The Sero Sedan is an electric microcar produced and marketed by Sero electric since 2019.

== History ==
After securing the necessary amount of USD 4 million for the development and implementation of a proprietary electric microcar structure, Sero started a 4-year construction process in 2015, the results of which were presented in September 2019. The design of the Sero model family has been simplified to a minimum for low cost and low overall weight. Apart from the body made of plastic, the car has neither airbags, ABS, nor ESP system.

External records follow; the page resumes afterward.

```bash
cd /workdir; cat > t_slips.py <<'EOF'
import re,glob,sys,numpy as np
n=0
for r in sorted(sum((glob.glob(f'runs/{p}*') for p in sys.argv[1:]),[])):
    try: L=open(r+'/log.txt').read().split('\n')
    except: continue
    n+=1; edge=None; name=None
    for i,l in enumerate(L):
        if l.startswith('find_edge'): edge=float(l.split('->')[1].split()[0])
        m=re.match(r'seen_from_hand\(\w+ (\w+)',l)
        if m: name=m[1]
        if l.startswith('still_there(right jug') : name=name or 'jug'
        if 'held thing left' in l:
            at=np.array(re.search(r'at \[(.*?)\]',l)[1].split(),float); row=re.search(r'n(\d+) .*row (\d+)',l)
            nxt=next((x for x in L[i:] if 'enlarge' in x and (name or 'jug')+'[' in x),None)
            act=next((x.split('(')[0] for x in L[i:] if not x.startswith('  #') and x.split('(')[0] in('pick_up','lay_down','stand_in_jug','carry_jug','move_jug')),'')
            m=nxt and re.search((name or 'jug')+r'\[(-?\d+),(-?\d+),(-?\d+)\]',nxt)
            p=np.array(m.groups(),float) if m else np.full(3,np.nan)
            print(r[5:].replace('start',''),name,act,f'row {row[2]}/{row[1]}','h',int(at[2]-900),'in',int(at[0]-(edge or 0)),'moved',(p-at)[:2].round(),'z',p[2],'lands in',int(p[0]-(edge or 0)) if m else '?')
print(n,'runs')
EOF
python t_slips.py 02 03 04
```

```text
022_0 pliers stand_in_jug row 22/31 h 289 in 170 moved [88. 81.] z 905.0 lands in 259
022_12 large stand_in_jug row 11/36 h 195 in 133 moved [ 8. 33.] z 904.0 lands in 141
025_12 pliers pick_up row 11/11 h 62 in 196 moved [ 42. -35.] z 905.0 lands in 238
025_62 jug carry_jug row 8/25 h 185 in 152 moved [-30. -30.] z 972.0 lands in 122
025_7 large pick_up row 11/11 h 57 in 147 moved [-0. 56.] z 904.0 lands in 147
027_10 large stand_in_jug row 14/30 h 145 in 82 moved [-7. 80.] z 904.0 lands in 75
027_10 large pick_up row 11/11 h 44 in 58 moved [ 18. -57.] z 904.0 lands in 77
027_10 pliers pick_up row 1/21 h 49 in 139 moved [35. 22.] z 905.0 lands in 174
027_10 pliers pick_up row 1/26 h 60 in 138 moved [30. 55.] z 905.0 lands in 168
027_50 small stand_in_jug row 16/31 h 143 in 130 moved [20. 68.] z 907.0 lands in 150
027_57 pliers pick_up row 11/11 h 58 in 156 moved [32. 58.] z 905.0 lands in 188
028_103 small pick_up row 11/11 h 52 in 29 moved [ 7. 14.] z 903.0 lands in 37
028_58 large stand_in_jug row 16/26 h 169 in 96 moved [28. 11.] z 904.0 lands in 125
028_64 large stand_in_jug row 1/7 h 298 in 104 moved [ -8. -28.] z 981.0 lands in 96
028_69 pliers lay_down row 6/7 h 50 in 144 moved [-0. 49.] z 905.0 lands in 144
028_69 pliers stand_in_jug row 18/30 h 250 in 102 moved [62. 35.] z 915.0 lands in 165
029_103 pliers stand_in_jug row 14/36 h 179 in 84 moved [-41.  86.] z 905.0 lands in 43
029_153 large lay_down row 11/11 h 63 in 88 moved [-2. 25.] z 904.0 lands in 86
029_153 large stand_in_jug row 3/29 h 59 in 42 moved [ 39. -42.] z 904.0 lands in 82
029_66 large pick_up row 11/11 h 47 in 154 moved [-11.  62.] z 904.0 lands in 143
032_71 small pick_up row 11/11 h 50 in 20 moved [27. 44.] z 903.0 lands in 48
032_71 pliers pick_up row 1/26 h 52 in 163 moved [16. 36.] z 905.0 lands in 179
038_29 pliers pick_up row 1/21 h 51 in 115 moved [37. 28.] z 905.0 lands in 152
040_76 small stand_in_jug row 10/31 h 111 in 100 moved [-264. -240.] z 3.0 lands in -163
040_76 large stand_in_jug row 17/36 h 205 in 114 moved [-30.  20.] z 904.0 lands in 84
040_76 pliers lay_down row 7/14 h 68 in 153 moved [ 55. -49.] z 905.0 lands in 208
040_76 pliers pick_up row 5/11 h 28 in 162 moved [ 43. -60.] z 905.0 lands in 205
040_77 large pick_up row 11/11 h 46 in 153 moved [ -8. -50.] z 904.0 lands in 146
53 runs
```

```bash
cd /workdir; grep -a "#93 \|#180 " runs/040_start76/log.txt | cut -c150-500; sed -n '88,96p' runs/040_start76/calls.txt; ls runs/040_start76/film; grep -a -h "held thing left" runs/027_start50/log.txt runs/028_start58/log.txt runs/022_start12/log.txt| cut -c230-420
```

According to South American legislation, only seat belts are required in this type of vehicle.

As of 2017, it contains 85% Argentine parts.

Sales of the Sero Sedan and its variants began in the second half of 2019, initially covering only the domestic Argentine market. In 2020, Sero Electric established cooperation with the Brazilian startup Movi Electric, which launched the production of Sero models under its own brand in the same year.

==Cargo ==
The range of body variants, apart from the passenger sedan, also includes a wide range of vans from the Sero Cargo series. It consists of models with a box body, which can take the form of both a pickup and a panel van.

=== Variants ===
- Sero electric Cargo Alto
- Sero electric Cargo Bajo Largo
- Sero electric Cargo Bajo Furgón

==Specifications==
The Sedan is powered by a 10.8 HP electric motor, which allows for a maximum speed of 45 km/h. The range of the vehicle on a single charge under optimal conditions while driving in the city is approximately 65 kilometers, while charging from a household socket takes up to a full 7 hours.

== Safety ==
It has front disc brakes and rear drum brakes.